Spanish – The history of Russian socialism is full of contradictions, starting with the 1917 revolution itself. Karl Marx believed that communism was bound to flourish after the collapse of capitalism. The bourgeois economy would do its job, generating the wealth that Marx himself recognized as unprecedented in human history. But the exploitation of the proletariat would end the model based on private ownership of the means of production.
In other words, for there to be socialism, there had to be capitalism. However, their scientific socialism did not flourish in England, nor the United States. It took place in a backward economy with strong agrarian, not industrial, influence, under the grip of the Czarist rule.
The monuments to his image were erected, where Marx said it was not possible. The economic, political, social, and cultural failures came later. As the first Austrian School economists warned, Marx’s theory of value was wrong. So the thesis of surplus-value proved to be null and void. The economy without private property, which also did not have prices that functioned as signals to allocate resources, failed wherever it has been implemented.
Although the Soviet Union is in the past, history continues to give us anecdotes that remind us of the misguided nature of socialism. Some are very expensive, as the Venezuelan tragedy, but others are funny and colorful, like the fortunes that are paid for the manuscripts and first editions of Marx’s erroneous books. These prices themselves reveal the subjective nature of value at its best. It is yet another blow for the disgraceful thesis of scientific socialism, which has already claimed more than 100 million victims around the world.
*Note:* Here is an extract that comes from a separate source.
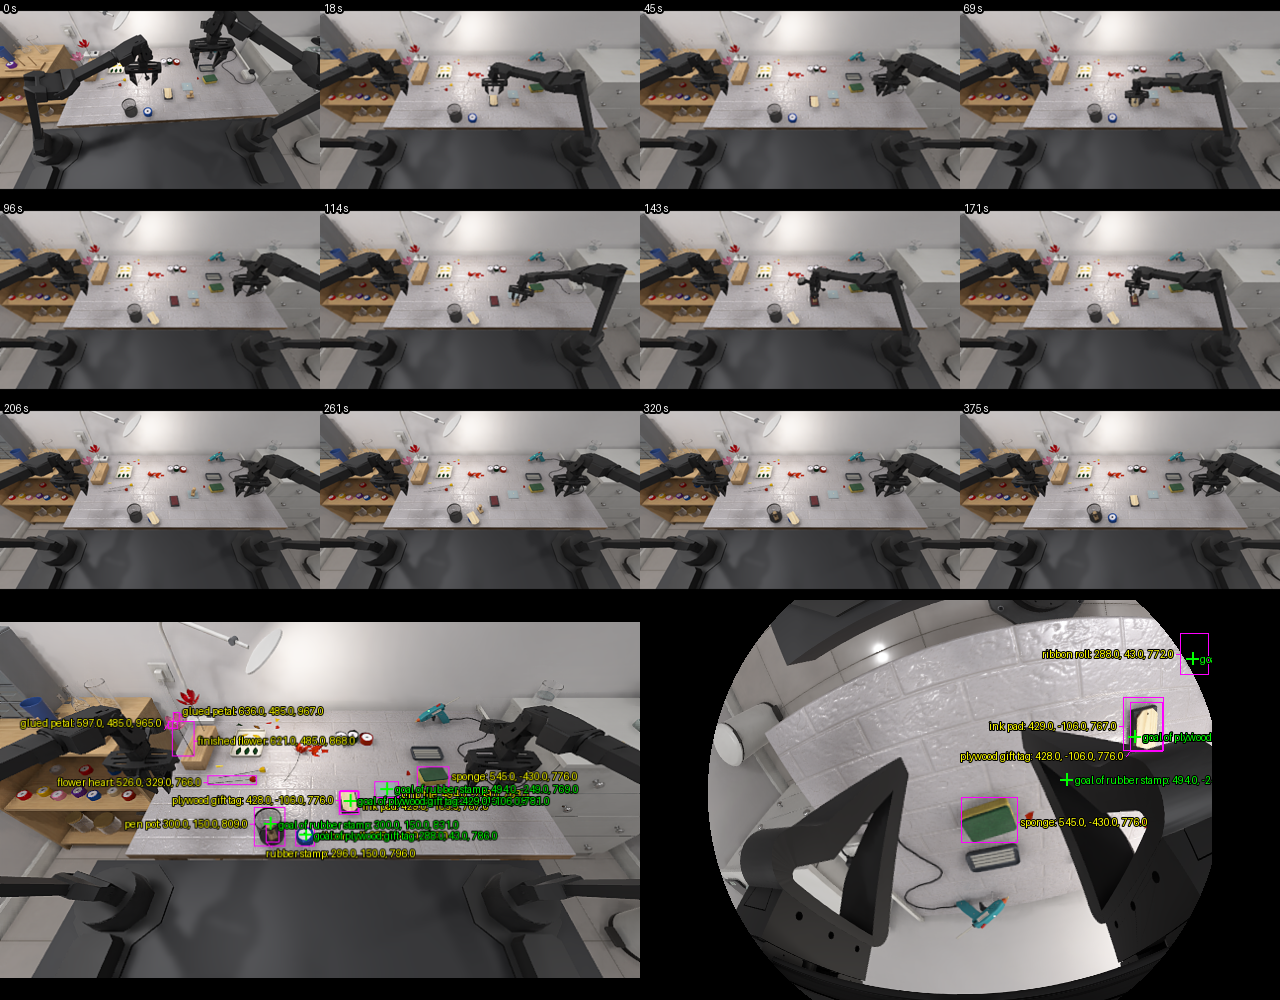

What happened this week in Russia is a new tragi-comic page in socialist history. Lenin said that the capitalists would sell the ropes with which they themselves would be hanged. Currently, his mummy is rolling in the mausoleum where his remains lie. The fact is that he is the one they want to sell and not the greedy capitalists, but the Russian politicians.
It turns out that the Russian state has to spend over 170,000 euros a year to keep Lenin’s remains, as it has been since 1924. The novel coronavirus pandemic wreaked havoc throughout the world, and many countries are looking at ways to reduce public spending.
The proponent of the peculiar proposal was Vladimir Zhirinovsky of the LDPR party, a force in opposition to Putin’s government. The Russian politician proposed the following on social media:
“We could sell Lenin’s mummy. There are buyers: China, Vietnam, or some other kind of communist country. And Lenin’s body is in good condition. It was mummified only 96 years ago.”
The government, for the time being, has not considered the proposal, but its mere mention has already written a new story in the long list of communist contradictions. “Selling’ a body… something that could even spark misgivings in the most ardent defenders of private property, flexible prices, and the market economy.